Berlin (dts) - Der Vizechef der FDP-Bundestagsfraktion, Michael Theurer, hat Bundeskanzlerin Angela Merkel (CDU) zum Eingreifen gegen die beschlossene Kassenbon-Pflicht aufgefordert. "Für die FDP fordere ich Kanzlerin Merkel auf, den Bürokratie-Wahnsinn durch die von Bundesfinanzminister Scholz auf ...

Kommentare

(5) Myabi · 14. Dezember 2019
ich lasse mir meistens einen Bon geben, da ich privat meine Finanzen organisiere und etwa 2 Wochen meine Ausgaben in einer Tabelle zusammentrage...wo ich aber keine Bons bekomme, zB Bäcker o.ä, da schreibe ich mir das eben direkt auf
(4) Troll · 14. Dezember 2019
Ich habe auch den Kopf geschüttelt, als ich gehört habe, daß es für Thekenverkäufte eine Bonpflicht gibt. Klar bei Thekenverkäufen kann man mal schnell was unter der Hand verkaufen ohne Stuer abzuführen. Aber da muß es doch eine andere Lösung geben. Vielleicht eine einheitliche bundesweit verpflichtende Kassenapp, so daß man man nur eine ID nennen muß und dann den Bon elektronisch bekommt. Ausdruck auf Papier ist dann fur für Leute nötig, die kein Smartphone dabei haben.

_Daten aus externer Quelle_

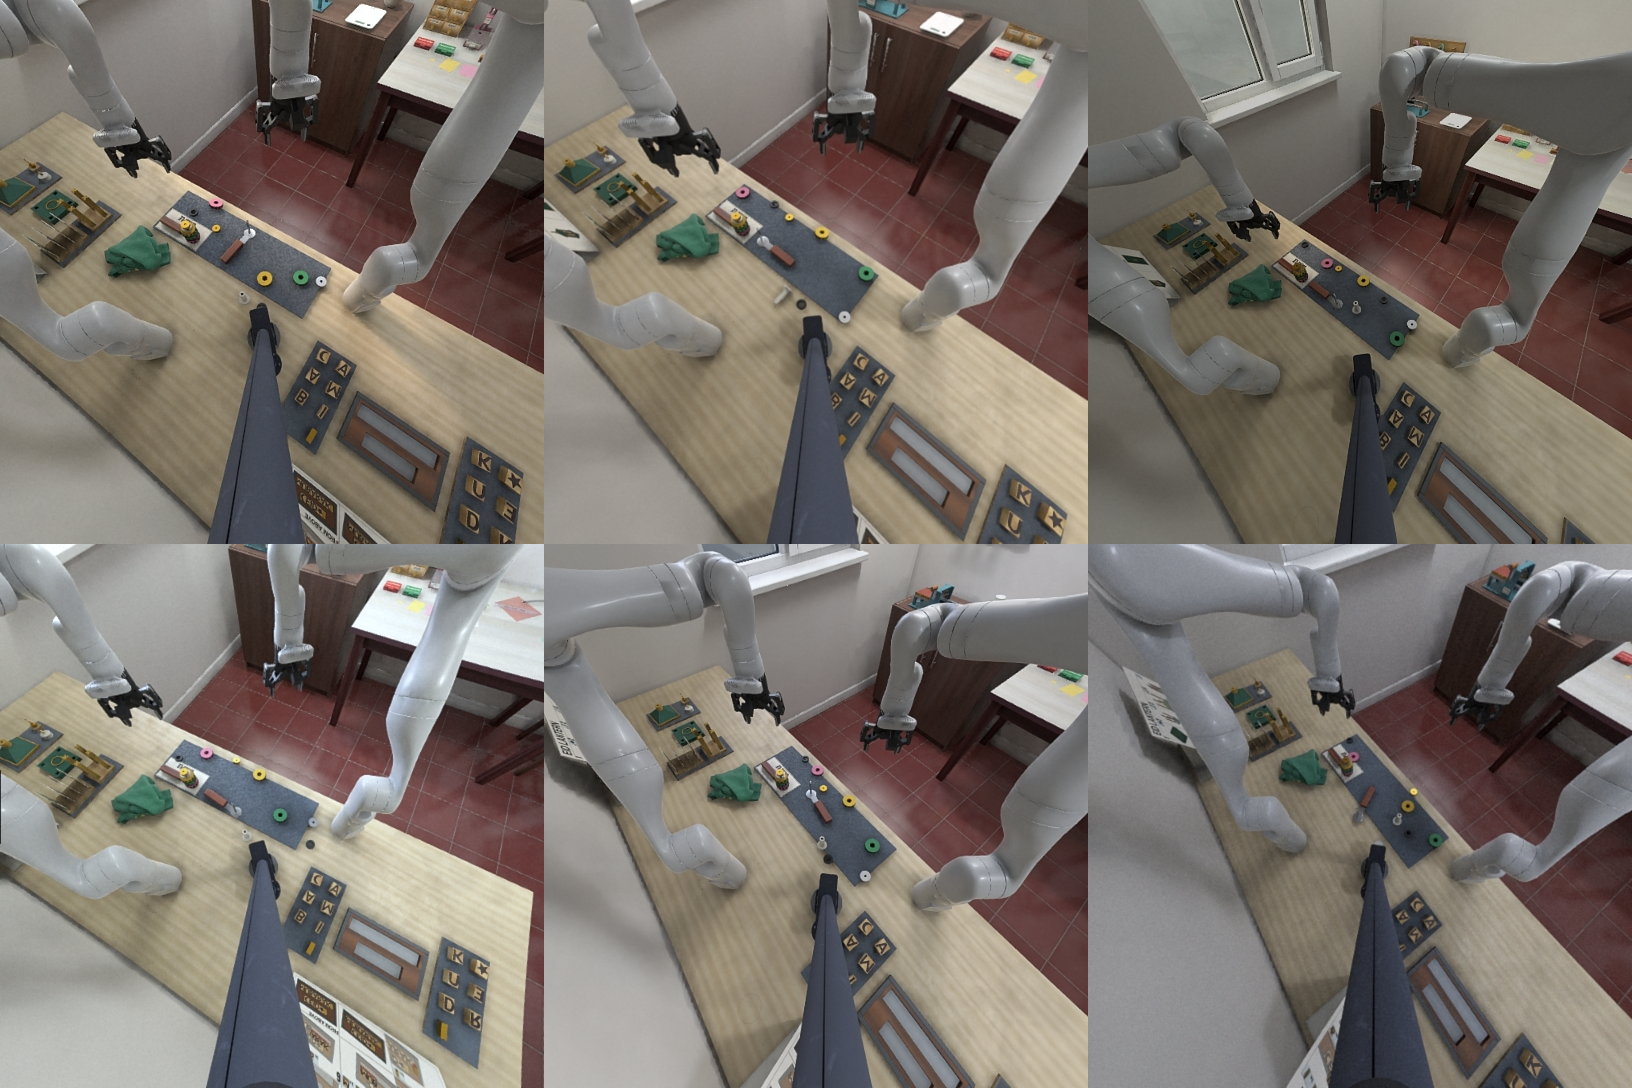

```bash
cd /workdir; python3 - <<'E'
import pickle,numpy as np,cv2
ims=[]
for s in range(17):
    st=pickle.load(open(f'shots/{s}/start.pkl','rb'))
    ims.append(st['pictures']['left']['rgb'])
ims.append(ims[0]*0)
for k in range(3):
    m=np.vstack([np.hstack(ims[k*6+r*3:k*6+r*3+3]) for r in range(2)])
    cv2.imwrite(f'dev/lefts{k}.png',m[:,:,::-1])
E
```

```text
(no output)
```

(3) UweGernsheim · 14. Dezember 2019
letztendlich geht es bei dem Streit darum, ein paar schwarze Schafe unter den Unternehmern zu finden, die auch mit Kossenbonpflicht ihre Wege finden werden. Dazu wird dann halt jeder Unternehmer "bestraft" und gleichzeitig die Umwelt mit Sondermüll, denn die Bons sind kein normales Papier, belastet. – Wär mal interessant zu wissen, wieviel mehr Steuern durch die Bonpflicht reinkommen und wieviele der Verwaltungsaufwand und die Entsorgungskosten dagegenstehen (aber die trägt ja das Unternehmen).
(2) ausiman1 · 14. Dezember 2019
Jeder Bürger sollte dem Scholz einen Bon schicken ohne Briefmarke dann kann er die auswerten wer Sie geschickt hat.